= Miss Russian Army =

Beauty contest held by the Russian Ground Forces

Miss Russian Army (Мисс Российская армия) is a beauty contest held by the Russian Ground Forces in which female soldiers compete for a title of the same name. It is admittedly staged for the purposes of increasing interest in and recruitment for the army among young men.

In June 2005, nineteen female soldiers and sailors participated in the competition (entitled "Beauties in Shoulder Straps"), which was broadcast on live television. The event, held at the Russian Army Theatre in Moscow, included the soldiers walking down the catwalk in uniform and singing songs while accompanied by guitarists (a memorable lyric included the phrases, "Since we're soldiers, our first concern is automatic weapons; boys come second").

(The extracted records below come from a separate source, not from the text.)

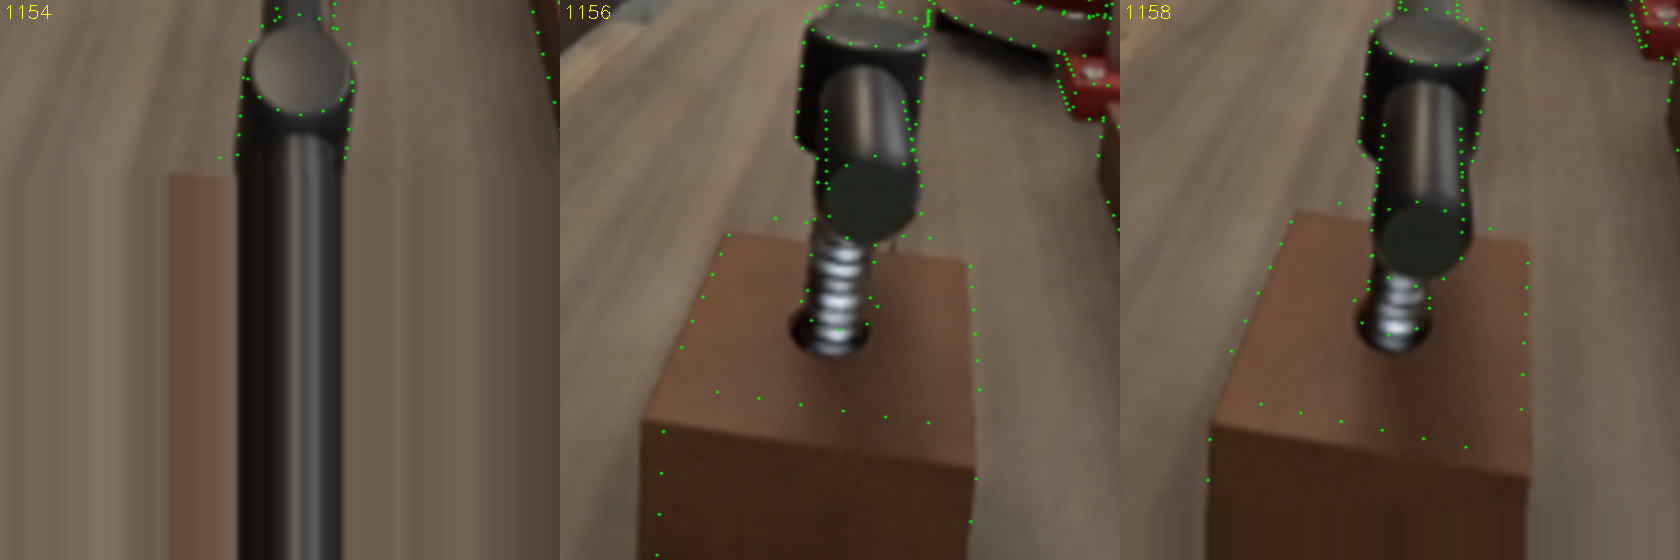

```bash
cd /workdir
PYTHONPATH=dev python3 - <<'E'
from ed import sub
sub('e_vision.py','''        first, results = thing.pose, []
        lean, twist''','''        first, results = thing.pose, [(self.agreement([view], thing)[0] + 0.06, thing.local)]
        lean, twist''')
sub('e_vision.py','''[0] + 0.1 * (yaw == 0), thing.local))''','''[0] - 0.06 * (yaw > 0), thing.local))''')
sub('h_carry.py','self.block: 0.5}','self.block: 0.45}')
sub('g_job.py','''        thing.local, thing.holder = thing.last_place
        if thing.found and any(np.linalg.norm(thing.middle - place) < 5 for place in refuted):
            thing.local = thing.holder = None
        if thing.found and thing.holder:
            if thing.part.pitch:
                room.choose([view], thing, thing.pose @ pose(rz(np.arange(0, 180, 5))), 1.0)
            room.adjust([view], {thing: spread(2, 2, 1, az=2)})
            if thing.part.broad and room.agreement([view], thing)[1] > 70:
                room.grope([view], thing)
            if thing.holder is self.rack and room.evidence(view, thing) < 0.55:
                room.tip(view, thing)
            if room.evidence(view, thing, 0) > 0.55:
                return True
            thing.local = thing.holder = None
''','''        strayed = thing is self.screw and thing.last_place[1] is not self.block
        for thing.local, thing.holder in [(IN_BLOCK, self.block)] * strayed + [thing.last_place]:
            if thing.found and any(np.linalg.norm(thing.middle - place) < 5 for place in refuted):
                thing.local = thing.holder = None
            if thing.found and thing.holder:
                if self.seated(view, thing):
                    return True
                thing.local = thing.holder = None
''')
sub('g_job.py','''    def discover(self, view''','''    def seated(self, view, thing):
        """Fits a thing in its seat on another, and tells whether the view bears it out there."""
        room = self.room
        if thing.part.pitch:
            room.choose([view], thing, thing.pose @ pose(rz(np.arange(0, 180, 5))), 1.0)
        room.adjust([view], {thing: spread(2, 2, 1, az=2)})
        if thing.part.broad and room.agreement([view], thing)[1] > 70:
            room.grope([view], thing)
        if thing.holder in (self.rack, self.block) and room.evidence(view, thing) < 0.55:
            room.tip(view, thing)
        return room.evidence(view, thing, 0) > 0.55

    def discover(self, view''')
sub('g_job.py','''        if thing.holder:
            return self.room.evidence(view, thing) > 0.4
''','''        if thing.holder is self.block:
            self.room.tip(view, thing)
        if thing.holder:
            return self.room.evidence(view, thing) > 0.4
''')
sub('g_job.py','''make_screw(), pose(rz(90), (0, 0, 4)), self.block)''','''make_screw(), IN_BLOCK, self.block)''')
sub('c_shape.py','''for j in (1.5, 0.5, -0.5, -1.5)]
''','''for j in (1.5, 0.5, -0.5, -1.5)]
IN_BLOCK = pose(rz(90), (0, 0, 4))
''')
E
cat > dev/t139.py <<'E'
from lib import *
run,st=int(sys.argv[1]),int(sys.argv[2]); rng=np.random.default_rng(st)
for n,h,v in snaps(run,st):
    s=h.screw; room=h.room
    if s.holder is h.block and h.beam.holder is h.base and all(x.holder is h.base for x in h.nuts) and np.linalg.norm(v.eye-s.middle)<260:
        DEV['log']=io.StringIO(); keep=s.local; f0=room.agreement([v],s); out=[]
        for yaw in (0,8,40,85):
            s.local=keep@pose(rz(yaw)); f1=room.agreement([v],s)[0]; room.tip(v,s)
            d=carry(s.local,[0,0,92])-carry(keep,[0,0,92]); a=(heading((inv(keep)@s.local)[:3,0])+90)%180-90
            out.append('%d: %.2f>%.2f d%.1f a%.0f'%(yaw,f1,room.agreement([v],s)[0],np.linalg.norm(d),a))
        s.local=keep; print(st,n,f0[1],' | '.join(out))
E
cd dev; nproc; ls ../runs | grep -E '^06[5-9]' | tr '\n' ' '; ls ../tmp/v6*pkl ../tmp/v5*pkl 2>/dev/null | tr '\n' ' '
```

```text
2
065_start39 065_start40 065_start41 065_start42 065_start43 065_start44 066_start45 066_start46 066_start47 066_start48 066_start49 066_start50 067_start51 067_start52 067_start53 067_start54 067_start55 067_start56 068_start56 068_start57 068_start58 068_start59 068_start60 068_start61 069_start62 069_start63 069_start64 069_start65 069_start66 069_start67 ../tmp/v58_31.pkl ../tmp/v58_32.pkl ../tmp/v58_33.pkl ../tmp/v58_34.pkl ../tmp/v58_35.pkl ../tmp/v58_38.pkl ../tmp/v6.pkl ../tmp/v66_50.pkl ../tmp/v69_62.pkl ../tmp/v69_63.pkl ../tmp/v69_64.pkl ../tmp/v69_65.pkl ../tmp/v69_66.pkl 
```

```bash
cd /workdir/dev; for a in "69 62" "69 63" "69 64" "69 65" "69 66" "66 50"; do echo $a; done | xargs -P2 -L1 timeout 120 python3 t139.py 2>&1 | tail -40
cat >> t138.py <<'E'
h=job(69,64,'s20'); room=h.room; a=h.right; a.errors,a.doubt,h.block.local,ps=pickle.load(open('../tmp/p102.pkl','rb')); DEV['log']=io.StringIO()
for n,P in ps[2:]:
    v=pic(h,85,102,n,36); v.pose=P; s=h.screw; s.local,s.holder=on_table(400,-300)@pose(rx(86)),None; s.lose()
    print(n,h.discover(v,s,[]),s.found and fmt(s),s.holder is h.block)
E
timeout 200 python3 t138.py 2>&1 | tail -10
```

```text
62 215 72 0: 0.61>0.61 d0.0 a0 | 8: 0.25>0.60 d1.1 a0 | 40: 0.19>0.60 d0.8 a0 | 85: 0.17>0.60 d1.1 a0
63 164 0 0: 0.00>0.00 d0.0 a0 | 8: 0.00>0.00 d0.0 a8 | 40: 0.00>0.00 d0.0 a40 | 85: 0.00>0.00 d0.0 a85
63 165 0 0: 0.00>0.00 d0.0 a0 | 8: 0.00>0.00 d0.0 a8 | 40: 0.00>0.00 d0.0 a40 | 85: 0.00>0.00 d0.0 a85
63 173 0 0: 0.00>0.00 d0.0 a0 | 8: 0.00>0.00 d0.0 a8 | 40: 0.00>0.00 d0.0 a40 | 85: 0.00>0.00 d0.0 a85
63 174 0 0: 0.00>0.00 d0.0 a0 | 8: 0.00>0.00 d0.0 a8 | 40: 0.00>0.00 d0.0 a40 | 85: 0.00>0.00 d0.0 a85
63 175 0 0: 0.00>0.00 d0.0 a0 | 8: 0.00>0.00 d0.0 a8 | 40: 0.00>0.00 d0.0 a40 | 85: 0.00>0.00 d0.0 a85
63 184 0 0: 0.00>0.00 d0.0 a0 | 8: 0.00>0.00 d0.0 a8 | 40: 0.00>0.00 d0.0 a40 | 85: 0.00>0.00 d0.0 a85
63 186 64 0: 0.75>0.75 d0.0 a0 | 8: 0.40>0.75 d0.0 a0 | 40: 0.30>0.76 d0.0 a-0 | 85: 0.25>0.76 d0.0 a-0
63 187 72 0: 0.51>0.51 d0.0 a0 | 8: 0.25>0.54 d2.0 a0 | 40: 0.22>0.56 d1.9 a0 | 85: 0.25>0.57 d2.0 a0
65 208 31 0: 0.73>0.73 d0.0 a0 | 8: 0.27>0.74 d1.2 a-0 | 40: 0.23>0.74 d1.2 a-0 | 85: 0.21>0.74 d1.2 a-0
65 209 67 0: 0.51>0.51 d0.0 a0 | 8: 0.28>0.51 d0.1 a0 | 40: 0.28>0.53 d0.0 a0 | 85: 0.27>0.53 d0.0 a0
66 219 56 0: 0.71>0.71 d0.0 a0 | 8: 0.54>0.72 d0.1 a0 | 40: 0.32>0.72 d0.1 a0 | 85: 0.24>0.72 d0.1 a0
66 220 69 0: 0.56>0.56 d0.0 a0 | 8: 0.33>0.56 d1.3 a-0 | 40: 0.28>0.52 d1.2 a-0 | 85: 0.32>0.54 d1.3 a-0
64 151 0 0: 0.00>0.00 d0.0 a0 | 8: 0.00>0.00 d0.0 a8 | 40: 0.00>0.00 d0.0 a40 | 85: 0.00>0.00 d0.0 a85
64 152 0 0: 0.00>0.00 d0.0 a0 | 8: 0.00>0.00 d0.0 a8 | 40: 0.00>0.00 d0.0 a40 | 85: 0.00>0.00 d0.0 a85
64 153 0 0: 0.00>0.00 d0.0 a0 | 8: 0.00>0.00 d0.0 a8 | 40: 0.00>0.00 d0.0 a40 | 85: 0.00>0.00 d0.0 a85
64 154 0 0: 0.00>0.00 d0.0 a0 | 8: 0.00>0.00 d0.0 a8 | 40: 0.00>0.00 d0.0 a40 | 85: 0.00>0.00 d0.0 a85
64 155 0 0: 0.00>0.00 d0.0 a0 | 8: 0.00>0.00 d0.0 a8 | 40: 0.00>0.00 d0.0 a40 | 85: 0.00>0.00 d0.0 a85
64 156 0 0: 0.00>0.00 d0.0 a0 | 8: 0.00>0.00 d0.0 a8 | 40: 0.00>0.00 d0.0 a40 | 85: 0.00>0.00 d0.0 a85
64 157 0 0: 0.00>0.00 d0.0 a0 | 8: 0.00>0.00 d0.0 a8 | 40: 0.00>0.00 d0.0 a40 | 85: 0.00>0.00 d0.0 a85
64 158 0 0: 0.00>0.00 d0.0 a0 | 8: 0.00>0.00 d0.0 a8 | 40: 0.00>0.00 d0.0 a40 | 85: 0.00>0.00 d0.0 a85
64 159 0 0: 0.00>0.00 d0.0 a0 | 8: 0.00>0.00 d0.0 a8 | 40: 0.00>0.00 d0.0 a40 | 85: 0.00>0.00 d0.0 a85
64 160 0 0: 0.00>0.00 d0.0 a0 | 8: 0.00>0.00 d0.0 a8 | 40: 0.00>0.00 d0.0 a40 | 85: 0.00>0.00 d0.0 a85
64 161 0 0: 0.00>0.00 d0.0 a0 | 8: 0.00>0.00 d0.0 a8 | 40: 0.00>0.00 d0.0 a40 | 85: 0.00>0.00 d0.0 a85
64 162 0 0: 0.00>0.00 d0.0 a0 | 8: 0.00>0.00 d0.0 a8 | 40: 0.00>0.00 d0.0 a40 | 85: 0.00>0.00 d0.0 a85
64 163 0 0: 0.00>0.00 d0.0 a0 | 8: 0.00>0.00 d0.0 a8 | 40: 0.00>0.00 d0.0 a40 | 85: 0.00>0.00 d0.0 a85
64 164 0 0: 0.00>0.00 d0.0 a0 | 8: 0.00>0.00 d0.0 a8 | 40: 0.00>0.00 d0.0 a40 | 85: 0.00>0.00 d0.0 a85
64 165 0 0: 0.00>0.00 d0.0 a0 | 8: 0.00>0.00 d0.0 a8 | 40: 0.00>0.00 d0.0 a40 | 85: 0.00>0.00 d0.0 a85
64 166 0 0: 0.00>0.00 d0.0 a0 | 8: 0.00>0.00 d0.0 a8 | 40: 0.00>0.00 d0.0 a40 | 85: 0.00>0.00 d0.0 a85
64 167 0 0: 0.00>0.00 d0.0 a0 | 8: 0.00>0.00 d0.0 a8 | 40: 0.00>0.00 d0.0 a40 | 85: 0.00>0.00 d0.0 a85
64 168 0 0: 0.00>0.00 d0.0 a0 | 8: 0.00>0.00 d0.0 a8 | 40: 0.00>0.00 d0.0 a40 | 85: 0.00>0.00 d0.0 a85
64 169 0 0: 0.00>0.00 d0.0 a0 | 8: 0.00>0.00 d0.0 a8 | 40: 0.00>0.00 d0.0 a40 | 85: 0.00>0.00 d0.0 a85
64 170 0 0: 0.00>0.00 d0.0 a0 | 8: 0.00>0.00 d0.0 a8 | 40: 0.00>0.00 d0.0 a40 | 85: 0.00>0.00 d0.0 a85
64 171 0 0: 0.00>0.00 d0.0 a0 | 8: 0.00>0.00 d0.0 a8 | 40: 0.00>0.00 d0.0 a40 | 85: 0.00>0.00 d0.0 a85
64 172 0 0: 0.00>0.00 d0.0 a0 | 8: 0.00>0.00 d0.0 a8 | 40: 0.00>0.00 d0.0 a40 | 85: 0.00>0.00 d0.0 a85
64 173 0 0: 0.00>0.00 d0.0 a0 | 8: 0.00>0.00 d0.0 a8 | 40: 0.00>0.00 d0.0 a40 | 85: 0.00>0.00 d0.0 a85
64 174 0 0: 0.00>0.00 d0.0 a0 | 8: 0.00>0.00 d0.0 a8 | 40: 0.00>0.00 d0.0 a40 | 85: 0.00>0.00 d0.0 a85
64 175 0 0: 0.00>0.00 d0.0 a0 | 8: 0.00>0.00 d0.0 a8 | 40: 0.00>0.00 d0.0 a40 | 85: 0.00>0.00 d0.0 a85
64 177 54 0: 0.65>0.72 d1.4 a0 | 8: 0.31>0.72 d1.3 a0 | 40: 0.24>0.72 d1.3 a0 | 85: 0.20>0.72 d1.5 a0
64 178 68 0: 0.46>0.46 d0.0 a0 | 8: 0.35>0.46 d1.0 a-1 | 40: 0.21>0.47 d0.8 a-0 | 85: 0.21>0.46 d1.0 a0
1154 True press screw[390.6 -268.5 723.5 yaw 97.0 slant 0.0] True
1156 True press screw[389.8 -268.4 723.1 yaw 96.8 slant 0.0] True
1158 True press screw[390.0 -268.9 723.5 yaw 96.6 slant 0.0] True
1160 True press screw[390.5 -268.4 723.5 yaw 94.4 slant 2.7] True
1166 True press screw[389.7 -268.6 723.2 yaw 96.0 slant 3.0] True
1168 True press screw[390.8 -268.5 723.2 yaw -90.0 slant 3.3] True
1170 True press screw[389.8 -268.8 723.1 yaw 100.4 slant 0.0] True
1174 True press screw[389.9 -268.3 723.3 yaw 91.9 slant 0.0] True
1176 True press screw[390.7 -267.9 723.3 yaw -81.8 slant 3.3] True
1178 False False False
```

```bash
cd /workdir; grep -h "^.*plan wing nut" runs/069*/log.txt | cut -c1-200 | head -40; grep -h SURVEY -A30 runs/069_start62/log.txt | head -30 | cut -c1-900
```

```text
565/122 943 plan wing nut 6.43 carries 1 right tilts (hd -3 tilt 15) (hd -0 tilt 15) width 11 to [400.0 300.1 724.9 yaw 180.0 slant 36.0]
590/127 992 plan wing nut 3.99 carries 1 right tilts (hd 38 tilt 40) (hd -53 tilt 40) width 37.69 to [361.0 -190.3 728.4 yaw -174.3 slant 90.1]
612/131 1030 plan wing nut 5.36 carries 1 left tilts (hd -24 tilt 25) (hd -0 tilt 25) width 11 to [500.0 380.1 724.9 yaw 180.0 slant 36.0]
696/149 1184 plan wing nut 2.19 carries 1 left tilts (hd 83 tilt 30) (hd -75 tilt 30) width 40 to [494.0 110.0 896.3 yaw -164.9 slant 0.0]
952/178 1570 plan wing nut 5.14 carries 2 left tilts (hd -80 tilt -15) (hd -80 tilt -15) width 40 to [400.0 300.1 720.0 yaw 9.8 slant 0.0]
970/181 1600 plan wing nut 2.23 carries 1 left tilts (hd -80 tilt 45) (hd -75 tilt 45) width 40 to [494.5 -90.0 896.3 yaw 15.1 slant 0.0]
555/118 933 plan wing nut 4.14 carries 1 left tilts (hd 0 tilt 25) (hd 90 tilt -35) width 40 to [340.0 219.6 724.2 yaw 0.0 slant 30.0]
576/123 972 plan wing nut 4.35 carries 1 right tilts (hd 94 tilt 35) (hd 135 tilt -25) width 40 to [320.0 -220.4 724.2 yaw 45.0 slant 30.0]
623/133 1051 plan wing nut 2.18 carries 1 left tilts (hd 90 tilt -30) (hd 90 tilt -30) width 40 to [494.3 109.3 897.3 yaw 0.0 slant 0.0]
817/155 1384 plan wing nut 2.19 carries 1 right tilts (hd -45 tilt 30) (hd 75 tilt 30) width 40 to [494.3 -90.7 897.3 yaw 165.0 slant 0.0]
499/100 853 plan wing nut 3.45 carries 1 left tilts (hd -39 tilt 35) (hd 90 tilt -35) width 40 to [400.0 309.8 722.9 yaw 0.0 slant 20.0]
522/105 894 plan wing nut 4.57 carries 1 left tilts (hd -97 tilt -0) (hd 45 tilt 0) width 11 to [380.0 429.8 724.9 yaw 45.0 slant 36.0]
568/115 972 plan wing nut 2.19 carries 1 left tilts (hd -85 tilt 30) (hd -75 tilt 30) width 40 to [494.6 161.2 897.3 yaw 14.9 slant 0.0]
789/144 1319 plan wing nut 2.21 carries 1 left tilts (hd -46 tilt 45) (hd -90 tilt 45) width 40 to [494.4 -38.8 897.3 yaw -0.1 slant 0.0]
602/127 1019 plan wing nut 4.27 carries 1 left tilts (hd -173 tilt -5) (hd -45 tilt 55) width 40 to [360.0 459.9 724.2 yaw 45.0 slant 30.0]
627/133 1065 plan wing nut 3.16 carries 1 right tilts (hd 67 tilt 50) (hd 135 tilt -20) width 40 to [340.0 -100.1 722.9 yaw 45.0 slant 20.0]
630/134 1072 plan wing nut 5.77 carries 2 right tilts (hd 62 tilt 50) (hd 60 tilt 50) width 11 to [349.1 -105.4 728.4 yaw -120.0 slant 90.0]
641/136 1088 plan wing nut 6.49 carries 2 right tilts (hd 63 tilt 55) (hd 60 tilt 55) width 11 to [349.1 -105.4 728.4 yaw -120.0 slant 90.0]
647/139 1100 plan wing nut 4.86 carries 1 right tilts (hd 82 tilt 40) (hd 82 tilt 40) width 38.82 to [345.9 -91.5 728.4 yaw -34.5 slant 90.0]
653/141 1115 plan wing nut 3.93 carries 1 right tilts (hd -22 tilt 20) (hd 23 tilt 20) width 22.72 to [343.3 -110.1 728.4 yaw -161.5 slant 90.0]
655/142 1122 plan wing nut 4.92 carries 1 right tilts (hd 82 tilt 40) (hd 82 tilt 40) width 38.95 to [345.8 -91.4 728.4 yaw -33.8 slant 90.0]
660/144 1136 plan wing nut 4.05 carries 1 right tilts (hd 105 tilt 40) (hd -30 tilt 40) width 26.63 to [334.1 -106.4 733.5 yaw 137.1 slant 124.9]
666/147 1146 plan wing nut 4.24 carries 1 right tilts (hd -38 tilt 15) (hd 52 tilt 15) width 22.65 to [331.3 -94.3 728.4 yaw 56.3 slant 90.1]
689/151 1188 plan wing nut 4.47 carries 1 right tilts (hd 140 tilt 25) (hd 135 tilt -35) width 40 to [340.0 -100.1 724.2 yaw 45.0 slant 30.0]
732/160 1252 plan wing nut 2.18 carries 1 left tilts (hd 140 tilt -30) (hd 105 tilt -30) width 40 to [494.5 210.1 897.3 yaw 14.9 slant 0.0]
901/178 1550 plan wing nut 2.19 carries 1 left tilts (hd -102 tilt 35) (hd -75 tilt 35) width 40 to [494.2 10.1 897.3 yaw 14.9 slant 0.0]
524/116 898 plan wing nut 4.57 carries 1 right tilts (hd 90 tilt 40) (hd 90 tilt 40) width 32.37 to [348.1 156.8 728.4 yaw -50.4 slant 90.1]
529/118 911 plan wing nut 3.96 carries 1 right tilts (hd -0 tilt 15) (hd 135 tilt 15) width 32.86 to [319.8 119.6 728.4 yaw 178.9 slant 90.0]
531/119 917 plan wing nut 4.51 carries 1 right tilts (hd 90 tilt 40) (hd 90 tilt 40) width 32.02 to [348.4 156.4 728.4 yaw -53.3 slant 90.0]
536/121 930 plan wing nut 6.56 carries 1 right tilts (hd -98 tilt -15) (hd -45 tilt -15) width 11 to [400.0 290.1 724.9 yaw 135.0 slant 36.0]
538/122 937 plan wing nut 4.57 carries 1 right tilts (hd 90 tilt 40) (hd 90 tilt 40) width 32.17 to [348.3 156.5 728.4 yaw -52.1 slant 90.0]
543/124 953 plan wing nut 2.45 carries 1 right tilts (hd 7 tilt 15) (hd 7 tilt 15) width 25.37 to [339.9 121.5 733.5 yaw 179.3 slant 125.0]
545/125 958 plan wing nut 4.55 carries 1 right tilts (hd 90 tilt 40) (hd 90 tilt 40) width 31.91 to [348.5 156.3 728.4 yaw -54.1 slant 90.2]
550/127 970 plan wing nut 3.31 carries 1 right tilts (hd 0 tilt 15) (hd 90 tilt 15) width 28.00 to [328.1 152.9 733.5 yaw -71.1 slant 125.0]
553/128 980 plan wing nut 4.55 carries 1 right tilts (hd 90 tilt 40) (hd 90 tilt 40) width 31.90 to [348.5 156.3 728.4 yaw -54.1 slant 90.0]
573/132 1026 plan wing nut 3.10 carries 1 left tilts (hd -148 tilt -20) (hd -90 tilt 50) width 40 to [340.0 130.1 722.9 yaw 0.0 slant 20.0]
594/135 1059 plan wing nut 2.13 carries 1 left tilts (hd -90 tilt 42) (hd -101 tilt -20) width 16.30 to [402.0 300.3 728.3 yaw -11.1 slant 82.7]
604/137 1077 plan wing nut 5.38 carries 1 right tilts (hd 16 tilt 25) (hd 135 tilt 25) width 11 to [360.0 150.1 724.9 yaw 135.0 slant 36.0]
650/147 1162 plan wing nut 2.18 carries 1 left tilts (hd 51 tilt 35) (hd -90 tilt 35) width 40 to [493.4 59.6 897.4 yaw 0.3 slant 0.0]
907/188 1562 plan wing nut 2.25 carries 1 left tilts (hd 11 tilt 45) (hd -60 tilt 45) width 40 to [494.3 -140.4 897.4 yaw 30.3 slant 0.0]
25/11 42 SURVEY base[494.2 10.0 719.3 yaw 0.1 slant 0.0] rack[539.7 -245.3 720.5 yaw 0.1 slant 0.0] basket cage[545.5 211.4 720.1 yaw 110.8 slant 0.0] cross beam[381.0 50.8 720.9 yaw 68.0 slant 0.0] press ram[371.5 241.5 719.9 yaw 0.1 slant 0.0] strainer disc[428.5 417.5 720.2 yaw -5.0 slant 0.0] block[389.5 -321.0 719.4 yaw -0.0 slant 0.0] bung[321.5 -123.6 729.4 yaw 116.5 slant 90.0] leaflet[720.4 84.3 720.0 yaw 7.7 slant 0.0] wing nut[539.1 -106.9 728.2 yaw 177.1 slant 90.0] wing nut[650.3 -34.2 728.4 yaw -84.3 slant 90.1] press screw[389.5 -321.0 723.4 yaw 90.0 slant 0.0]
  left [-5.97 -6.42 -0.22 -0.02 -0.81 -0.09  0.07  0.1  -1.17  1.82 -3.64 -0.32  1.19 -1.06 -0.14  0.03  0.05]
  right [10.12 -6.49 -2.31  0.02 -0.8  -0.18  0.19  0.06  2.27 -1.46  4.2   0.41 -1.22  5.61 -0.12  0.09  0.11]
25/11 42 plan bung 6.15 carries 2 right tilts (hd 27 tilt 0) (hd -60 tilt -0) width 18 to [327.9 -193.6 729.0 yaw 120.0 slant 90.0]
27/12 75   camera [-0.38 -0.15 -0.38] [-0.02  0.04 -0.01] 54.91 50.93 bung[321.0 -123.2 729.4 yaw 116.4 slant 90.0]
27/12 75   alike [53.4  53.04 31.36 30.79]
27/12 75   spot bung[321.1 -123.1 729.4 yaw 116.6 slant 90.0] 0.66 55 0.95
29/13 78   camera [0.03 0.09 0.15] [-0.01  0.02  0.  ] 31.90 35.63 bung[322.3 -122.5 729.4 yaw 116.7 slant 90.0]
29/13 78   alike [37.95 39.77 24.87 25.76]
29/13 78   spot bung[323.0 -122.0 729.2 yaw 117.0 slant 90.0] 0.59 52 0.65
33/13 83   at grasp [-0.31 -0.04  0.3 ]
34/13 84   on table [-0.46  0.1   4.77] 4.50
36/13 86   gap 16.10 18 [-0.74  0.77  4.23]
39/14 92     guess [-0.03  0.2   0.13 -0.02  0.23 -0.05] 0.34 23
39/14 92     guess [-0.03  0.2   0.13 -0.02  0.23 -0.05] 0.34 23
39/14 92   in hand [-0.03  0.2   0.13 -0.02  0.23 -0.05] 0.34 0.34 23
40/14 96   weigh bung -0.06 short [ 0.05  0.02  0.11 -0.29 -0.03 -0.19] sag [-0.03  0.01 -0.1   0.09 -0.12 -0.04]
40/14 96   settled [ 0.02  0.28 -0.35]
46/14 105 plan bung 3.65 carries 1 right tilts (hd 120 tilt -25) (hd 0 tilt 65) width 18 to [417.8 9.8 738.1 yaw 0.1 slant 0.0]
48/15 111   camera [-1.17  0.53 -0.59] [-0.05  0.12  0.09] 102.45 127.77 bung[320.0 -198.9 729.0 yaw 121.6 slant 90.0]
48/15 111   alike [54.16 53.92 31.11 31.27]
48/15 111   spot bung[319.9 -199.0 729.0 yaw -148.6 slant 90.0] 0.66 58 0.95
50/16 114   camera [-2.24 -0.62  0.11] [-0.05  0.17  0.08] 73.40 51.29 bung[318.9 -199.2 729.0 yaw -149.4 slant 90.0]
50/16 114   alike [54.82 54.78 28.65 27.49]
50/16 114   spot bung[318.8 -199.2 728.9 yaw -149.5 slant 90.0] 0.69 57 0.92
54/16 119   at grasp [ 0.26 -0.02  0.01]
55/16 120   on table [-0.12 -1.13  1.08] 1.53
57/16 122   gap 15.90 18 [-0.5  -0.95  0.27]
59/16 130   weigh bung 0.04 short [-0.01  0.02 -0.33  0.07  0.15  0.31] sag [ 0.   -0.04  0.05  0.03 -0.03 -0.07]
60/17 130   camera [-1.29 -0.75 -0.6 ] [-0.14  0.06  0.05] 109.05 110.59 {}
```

A children's choir sang a song called "Our Army Is the Strongest". Other events, shown on film, saw the contestants competing in drills, crawling in combat uniform, entering tanks, and running with automatic weapons. (Defense officials prohibited the wearing of bikinis.) Other film clips showed women in the ranks of the earlier Red and Soviet Armies and their role in Soviet-era wars.

Officials were quite open about the hoped-for propaganda and recruiting value of the contest. Colonel Gennady Dzyuba, a Defense Ministry official, said, "Those who have served, especially in hot spots, know the importance of women — they calm the team down. We restrain ourselves in front of them, desist from coarseness." A former Miss Army said that because of the falling prestige of the Russian Army, such a high-visibility contest makes men "want to join".